Apesar do ateísmo, ele conhecia a ideia de Deus. Isso o seduzia fazendo com que produzisse as melhores páginas da literatura universal contemporânea, se comportando como se fosse uma espécie de quinto evangelista, dando sua versão para os fatos, por meio da ficção. Intelectual considerado sem nenhuma admissão metafísica, José Saramago escreveu até os últimos anos de sua vida, assinando obras de grande relevância.

Partidário convicto do pessimismo antropológico – mas profundo conhecedor do espírito humano – partia do princípio de que nós, como seres humanos, não somos bons e não temos coragem de reconhecer isso. 

Na trama do livro ‘Ensaio sobre a Cegueira’ – um de suas obras mais conhecidas, adaptada para o cinema, em 2008, pelo cineasta brasileiro Fernando Meirelles – ele afirmou que a espécie humana não melhorou sequer minimamente, com o mundo dos cegos abrindo o caminho para o mundo dos bárbaros.

José Saramago se preocupou com a realidade de seu tempo e, não obstante à sua visão distópica do mundo, nos ajudou a refletir sobre o comportamento humano, especialmente nos momentos mais complexos e imprevisíveis da vida. Com sua visão humanista, relançou, em janeiro de 2010, o livro “A Jangada de Pedra”, direcionando toda a renda da edição para as vítimas do terremoto no Haiti.

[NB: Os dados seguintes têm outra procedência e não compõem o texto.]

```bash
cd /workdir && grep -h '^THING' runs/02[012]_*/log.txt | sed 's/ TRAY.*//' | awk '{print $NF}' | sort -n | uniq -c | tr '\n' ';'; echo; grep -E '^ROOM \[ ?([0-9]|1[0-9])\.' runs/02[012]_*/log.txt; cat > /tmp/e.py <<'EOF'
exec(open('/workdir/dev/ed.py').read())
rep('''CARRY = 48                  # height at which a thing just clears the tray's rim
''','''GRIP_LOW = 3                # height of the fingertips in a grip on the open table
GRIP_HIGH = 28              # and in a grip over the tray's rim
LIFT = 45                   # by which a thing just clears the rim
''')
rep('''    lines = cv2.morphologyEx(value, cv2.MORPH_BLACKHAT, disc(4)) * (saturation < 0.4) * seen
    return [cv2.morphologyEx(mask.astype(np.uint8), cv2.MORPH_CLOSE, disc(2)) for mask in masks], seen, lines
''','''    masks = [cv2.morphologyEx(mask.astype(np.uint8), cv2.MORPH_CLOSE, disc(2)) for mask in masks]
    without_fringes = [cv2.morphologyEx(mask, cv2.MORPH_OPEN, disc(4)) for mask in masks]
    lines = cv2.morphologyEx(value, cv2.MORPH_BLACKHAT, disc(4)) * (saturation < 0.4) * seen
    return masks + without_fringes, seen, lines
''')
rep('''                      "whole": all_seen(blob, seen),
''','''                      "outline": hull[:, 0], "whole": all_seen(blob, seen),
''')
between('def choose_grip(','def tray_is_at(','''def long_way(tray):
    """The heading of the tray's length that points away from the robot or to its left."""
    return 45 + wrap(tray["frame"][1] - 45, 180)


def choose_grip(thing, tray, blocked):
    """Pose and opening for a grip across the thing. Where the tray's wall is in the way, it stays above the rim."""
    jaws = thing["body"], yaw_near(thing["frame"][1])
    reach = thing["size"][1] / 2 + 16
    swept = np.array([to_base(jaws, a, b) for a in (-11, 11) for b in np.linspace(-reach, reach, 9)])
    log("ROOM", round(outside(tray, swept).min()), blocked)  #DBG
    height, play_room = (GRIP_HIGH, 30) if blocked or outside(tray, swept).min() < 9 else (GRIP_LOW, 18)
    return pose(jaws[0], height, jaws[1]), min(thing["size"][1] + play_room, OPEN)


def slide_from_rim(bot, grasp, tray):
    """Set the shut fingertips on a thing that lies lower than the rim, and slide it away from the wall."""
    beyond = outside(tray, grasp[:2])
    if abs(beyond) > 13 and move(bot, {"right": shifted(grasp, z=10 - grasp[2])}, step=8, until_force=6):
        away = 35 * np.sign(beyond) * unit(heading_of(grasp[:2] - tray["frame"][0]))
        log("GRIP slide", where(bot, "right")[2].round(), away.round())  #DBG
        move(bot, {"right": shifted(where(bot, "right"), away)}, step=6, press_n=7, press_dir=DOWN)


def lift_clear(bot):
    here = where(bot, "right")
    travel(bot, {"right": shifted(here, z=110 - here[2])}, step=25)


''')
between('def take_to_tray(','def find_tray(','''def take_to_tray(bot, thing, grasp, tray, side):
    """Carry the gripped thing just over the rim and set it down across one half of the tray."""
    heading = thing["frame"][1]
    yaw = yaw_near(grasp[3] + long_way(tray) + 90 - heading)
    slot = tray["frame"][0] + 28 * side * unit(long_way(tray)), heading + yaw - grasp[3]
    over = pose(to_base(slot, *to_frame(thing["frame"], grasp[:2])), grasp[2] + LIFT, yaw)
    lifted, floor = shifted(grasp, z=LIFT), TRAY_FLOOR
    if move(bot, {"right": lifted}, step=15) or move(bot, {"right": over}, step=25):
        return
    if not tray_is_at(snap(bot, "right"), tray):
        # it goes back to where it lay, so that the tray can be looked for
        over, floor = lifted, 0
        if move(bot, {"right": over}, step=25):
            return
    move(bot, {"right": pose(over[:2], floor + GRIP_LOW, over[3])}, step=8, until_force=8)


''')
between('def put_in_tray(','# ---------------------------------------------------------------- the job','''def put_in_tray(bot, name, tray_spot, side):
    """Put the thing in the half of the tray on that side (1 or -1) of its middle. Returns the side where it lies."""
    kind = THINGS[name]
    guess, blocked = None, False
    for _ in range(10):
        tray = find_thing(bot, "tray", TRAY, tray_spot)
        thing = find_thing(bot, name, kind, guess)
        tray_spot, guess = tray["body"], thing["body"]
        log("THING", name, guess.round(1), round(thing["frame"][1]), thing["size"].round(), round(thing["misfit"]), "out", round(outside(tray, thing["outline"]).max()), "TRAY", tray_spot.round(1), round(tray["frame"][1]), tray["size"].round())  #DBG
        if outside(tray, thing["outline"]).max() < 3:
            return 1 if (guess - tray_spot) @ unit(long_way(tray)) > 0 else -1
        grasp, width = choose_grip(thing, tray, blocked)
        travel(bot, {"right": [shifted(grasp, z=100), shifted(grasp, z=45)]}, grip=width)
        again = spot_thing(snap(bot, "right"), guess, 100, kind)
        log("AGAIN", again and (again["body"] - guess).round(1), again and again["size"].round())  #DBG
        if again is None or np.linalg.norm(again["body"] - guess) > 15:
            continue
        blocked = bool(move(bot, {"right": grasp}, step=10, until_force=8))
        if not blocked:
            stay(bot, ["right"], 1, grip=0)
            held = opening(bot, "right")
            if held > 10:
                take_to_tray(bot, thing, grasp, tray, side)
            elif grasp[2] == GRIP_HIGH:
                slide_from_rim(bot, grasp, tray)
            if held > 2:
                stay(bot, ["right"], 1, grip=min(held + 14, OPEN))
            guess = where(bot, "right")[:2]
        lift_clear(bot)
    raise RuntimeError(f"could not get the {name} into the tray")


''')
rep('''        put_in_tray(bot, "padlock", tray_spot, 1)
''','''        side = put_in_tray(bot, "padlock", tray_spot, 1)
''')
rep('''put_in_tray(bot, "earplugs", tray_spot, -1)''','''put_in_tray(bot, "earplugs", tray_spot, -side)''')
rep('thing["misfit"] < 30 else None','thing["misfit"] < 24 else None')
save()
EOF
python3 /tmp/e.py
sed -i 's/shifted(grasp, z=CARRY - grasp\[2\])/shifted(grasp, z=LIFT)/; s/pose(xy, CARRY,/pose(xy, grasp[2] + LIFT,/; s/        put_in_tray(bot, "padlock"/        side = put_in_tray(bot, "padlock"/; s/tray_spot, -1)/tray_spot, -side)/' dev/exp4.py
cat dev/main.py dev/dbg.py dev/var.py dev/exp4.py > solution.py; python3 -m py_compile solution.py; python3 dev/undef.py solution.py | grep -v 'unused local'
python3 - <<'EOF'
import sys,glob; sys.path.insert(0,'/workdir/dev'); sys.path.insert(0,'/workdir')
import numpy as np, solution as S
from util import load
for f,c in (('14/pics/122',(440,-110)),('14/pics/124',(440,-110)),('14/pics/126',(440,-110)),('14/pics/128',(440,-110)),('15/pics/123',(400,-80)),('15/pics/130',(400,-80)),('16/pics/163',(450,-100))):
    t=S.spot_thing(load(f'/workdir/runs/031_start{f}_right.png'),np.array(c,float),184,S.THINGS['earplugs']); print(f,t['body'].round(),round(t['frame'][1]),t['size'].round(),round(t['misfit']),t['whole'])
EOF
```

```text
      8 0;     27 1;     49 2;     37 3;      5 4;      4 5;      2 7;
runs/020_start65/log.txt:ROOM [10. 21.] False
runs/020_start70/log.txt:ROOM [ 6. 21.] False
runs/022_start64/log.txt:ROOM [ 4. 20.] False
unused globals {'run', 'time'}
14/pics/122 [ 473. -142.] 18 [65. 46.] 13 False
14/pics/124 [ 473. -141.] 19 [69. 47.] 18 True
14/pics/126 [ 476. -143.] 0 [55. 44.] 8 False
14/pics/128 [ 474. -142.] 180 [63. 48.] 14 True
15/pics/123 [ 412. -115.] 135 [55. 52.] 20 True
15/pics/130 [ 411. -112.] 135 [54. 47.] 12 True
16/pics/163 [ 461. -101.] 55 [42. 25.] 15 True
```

Polêmico e contundente em suas críticas, Saramago comparou – em 2002 – a situação nos territórios palestinos com o campo de concentração nazista de Auschwitz, durante um encontro entre a

delegação de membros do Parlamento Internacional de Escritores e o ex-líder palestino, Yasser Arafat, em Ramallah. Até hoje, não faltam a admiradores a José Saramago. Ele reinventou a literatura do Século XX e converteu-se em uma espécie de herói das letras lusófonas.

Escritor raro com uma obra extensa, adotou um estilo singular na produção de suas obras, carregadas de ideias e reflexões, com muitas vírgulas, ausência de aspas e longas digressões filosóficas.

O seu legado comporta dimensões e um alcance raros, para além da sua obra literária. Num tempo em que nos defrontamos com crises e ameaças que põem em causa o futuro da Humanidade, sua obra revela-se importante nos planos social, ideológico, político e ético. Os romances, contos, peças de teatro e poemas de José Saramago tornam o poeta português uma referência para o presente e para o futuro.